Archive for Music

Free software #Mellotron for download

by David Solomonoff

Plogue Sforzatron Is A Free Mellotron Library In SFZ Format

via Bedroom Producers Blog:

The Mellotron is an electro-mechanical, polyphonic tape replay keyboard – basically an analog precursor of modern software music samplers.

Plogue Sforzatron is a software implementation of the Mellotron for the free sample player Plogue Sforzando. It’s based on the same set of samples released by Taijiguy used in several other free Mellotrons, but it adds a little flexibility not present in the originals.

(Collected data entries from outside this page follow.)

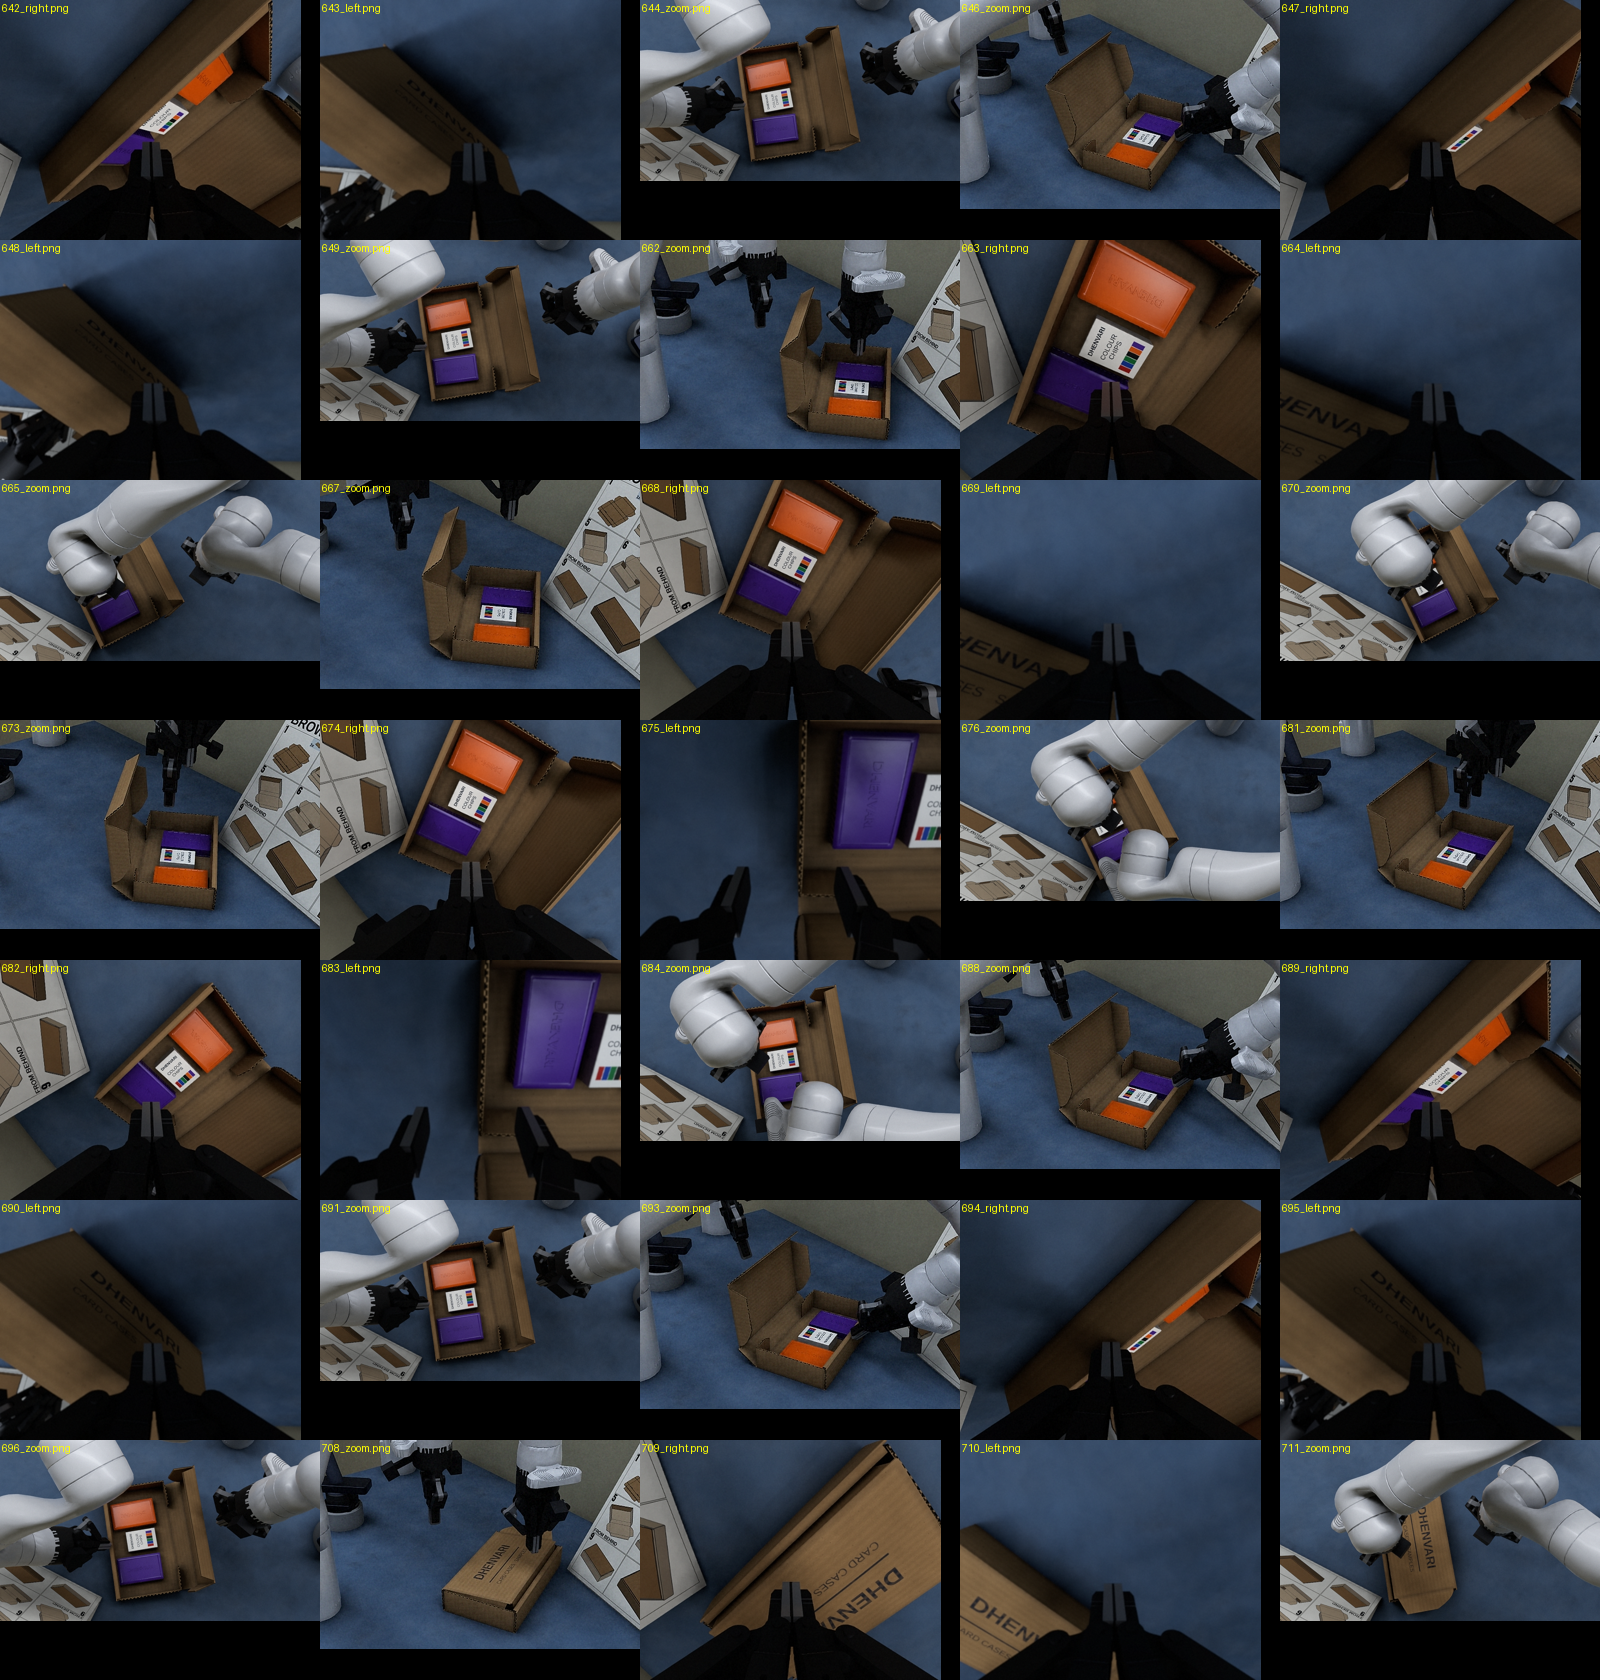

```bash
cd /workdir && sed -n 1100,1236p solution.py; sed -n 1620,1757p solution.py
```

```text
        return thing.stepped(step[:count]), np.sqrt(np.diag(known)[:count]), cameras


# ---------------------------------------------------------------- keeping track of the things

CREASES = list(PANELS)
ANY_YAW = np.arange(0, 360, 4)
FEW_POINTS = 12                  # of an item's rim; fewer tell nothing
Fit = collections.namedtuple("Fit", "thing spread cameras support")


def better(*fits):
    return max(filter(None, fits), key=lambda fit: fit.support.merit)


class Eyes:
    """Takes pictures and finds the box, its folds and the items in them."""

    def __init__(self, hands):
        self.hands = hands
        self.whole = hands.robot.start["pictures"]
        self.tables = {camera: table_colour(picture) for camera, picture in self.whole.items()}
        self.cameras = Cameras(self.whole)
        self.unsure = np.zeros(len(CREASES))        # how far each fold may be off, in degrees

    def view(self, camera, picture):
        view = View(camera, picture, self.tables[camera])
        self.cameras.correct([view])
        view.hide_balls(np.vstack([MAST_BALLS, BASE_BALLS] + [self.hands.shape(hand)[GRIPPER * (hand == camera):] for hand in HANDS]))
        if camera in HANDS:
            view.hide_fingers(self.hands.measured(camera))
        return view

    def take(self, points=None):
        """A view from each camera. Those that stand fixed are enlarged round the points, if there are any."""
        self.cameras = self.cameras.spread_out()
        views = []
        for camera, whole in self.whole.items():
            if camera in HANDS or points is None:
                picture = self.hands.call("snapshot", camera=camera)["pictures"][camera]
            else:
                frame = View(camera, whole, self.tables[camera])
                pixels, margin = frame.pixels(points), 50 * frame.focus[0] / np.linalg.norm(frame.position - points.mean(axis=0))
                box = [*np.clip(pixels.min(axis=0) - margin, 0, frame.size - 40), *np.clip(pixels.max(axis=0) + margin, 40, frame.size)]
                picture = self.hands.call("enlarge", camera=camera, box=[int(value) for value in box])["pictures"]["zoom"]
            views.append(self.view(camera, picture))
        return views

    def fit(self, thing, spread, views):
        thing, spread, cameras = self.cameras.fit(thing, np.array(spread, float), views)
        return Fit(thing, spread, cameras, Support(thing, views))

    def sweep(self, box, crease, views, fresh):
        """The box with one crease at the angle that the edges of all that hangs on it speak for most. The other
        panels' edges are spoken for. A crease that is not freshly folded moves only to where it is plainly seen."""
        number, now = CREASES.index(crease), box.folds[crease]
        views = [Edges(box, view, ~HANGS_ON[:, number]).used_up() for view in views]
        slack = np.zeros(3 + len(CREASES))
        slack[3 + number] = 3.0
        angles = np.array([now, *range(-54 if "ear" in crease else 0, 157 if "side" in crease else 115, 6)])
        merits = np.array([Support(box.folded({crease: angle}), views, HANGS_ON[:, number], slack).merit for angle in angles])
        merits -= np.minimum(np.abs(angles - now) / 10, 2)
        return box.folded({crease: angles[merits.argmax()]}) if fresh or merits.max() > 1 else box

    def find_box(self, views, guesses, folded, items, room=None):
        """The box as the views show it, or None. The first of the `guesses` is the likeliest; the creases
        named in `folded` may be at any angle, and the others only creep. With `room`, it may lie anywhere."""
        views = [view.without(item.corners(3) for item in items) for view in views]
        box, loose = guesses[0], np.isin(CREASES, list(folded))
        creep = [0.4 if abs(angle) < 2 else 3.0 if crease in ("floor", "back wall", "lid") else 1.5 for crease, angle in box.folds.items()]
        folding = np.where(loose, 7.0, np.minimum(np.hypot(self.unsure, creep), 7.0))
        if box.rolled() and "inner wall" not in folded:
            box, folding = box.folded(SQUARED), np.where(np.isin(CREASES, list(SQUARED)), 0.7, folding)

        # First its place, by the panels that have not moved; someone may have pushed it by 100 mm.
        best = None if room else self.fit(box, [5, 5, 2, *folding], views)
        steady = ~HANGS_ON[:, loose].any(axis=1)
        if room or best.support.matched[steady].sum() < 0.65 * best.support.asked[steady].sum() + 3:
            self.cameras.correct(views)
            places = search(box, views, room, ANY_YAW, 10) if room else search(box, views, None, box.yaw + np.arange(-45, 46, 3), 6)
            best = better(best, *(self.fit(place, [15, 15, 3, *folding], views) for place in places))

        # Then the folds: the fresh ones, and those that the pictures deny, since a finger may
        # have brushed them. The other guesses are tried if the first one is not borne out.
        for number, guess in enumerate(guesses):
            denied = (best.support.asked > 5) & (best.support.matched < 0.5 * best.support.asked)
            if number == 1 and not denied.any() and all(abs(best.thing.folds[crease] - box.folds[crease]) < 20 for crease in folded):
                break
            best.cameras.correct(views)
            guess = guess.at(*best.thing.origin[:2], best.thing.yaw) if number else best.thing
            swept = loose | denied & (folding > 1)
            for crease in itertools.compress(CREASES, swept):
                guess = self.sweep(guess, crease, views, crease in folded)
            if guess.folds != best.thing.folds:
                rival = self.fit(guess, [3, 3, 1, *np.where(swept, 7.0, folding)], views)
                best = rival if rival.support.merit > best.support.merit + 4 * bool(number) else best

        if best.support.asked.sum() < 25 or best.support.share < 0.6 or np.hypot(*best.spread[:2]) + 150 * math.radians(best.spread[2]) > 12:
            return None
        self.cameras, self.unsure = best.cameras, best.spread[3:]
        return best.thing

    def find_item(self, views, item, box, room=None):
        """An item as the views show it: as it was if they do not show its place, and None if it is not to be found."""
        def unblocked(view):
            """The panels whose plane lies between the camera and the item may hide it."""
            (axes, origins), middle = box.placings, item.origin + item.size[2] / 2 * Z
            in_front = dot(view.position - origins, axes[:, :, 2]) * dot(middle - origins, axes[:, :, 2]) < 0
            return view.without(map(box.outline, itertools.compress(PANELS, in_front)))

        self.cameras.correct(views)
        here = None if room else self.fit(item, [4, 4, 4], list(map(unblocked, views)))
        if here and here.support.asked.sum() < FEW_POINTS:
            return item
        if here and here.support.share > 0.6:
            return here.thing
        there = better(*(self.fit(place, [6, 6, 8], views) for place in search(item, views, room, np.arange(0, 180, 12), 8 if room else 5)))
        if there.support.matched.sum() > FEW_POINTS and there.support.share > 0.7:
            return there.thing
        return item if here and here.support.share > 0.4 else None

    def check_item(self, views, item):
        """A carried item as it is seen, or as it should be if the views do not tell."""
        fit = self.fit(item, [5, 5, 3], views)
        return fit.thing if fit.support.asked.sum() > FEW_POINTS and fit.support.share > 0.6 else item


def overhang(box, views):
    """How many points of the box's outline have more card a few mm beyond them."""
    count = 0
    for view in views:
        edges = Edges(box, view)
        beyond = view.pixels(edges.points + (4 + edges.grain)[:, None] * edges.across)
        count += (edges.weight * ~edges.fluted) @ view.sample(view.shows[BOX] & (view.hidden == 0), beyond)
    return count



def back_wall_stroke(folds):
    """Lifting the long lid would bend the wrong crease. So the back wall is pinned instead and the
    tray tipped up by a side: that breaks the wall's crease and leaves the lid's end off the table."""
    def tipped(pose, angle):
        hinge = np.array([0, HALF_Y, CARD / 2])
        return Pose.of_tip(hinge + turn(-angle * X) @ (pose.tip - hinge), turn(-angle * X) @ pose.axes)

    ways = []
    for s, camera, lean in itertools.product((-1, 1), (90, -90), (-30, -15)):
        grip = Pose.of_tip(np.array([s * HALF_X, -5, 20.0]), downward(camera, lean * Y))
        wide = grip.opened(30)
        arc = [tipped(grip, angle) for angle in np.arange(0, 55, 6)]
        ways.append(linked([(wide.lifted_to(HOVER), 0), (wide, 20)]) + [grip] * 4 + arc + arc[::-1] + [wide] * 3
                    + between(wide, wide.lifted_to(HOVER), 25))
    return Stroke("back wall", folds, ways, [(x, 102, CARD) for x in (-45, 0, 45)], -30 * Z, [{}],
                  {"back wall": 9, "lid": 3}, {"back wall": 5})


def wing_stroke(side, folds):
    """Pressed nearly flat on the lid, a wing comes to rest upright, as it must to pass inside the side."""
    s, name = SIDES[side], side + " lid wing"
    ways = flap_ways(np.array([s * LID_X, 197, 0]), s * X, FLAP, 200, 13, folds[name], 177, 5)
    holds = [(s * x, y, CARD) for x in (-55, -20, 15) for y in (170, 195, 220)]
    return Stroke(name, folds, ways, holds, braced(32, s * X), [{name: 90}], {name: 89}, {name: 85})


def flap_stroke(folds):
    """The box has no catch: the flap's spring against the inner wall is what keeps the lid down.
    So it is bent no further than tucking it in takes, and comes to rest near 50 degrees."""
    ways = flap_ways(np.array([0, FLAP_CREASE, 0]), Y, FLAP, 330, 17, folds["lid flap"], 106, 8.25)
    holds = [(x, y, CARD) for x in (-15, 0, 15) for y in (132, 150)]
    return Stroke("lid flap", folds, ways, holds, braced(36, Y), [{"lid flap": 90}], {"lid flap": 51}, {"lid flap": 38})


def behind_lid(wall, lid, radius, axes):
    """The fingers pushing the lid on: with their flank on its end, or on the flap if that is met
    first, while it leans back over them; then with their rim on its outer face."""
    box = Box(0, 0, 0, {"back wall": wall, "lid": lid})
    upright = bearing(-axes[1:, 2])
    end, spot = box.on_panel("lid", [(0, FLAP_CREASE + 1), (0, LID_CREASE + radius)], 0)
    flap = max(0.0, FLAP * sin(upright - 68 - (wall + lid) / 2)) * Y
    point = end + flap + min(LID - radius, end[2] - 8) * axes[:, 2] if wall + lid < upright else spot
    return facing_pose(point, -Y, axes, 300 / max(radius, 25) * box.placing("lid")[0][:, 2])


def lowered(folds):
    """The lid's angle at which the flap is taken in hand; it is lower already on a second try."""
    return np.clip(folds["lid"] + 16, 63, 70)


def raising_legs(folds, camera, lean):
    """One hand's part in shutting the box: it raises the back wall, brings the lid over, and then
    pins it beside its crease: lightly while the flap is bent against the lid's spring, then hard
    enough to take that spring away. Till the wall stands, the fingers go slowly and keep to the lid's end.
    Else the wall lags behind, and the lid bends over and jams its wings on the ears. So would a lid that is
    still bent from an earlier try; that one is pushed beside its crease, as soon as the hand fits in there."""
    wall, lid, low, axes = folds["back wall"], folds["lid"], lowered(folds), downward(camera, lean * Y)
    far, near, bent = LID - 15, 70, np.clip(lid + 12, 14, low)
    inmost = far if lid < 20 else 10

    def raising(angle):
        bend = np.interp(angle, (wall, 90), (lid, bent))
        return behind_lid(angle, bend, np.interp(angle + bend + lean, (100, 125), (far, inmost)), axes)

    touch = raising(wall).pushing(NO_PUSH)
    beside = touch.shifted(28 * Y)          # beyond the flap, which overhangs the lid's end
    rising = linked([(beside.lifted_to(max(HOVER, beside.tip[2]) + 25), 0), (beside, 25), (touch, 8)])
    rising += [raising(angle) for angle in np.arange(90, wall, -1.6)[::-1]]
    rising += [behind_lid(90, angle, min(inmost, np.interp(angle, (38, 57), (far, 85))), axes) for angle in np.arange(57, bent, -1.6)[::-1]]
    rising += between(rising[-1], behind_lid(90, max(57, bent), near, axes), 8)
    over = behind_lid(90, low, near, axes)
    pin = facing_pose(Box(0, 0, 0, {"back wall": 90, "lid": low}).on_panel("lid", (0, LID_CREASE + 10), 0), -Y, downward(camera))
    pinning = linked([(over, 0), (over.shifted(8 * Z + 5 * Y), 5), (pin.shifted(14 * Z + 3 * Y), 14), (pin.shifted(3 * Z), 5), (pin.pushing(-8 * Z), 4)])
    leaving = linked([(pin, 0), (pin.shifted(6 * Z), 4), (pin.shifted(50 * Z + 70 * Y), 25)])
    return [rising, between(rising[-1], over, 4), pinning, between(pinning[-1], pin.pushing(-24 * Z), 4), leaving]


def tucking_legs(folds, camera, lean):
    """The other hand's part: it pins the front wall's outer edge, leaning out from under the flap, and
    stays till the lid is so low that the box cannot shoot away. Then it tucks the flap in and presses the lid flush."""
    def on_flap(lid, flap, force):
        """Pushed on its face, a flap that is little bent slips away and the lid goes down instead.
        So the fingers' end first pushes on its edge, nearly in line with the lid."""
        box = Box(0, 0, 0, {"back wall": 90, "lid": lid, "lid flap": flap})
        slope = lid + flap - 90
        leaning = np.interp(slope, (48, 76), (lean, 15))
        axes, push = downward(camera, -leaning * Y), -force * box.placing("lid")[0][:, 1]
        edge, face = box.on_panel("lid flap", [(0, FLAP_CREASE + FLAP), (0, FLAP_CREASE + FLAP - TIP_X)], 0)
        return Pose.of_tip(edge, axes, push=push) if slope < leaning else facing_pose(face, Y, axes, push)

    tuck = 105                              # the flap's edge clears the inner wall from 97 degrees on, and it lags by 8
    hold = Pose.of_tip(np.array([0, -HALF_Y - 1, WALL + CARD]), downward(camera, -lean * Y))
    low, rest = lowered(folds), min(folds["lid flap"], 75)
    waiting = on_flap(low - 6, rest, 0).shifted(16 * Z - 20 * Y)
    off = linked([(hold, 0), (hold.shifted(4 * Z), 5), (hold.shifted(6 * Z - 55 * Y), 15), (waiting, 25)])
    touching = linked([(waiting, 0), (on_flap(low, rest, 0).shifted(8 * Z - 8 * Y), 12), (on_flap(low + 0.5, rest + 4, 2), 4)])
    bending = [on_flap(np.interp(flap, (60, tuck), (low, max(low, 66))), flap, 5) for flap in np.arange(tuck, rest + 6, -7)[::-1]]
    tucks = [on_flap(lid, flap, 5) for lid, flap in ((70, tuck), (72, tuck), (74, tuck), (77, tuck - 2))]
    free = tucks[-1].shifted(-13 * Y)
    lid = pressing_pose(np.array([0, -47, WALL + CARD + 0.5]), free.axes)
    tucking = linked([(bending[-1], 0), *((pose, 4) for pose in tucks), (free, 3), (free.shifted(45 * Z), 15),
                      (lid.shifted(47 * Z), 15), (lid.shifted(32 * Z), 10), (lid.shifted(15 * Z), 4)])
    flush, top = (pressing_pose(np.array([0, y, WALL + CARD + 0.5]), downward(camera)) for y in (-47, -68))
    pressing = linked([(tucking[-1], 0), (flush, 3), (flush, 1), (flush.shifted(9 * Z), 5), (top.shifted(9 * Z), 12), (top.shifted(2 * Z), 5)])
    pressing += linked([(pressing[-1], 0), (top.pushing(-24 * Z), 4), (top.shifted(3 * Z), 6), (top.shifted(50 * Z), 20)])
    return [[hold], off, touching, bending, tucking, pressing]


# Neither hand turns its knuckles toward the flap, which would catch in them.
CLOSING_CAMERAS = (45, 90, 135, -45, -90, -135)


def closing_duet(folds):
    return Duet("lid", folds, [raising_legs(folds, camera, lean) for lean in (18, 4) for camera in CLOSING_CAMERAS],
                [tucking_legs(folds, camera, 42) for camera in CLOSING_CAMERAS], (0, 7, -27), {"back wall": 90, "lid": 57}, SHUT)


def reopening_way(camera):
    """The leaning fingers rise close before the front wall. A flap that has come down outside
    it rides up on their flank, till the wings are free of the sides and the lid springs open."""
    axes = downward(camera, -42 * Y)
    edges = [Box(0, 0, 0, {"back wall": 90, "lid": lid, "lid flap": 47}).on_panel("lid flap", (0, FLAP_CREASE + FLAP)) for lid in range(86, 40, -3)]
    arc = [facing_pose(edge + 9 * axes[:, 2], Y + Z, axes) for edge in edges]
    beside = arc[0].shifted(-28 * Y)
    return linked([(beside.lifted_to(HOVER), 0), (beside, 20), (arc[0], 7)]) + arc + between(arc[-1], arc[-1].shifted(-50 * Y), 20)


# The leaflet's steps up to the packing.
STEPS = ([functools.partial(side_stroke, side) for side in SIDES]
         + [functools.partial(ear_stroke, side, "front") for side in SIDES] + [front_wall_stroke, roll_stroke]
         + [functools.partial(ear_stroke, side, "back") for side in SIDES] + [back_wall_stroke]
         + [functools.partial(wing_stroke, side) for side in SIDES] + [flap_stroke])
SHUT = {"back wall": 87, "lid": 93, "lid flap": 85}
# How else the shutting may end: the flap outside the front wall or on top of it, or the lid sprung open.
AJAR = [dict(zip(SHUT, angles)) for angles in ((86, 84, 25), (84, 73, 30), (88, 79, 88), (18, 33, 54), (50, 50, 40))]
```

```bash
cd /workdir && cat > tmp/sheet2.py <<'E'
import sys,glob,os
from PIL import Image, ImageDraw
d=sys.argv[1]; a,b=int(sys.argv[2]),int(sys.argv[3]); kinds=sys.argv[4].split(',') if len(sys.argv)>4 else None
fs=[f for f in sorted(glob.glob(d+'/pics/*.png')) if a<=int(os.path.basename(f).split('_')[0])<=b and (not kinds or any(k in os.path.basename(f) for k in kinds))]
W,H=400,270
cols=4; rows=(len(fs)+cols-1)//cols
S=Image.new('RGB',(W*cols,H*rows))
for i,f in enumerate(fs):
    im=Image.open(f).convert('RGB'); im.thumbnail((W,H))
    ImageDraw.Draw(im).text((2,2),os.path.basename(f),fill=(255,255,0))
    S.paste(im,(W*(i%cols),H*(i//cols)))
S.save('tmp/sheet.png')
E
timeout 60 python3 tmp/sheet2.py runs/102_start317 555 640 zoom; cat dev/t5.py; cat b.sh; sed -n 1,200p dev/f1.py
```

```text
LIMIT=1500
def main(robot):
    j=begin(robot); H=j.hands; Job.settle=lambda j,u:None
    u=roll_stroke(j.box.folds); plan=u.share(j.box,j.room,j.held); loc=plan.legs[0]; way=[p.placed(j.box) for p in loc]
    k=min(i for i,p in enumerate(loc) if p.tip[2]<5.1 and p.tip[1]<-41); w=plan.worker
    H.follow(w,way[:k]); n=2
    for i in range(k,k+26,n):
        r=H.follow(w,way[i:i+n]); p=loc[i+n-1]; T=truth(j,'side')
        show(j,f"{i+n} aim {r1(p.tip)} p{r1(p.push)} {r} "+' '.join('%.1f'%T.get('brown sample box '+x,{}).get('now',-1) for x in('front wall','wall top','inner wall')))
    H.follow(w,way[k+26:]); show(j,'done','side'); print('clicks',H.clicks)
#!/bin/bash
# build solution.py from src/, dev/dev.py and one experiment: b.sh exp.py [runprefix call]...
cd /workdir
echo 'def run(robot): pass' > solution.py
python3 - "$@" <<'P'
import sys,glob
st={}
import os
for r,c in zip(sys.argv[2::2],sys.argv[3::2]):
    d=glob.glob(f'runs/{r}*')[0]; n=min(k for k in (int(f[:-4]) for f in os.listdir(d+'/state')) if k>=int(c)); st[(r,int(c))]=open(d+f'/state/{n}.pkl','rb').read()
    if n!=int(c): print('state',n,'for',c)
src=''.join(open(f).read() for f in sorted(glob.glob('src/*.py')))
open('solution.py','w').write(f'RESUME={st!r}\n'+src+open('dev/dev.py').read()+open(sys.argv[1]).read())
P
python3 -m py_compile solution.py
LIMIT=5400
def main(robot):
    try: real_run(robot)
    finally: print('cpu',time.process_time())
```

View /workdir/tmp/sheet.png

In addition to allowing the blending of any three sounds from the Mellotron samples, Sforzatron also adds ADSR envelope, tone, detune and pan controls for each sound slot, plus global overdrive, detune and reverb effects. The presets fall into three general categories: authentic Mellotron sounds, thicker and swirlier detuned variations, and sounds which use the envelopes to simulate percussive sounds or reverse tape effects.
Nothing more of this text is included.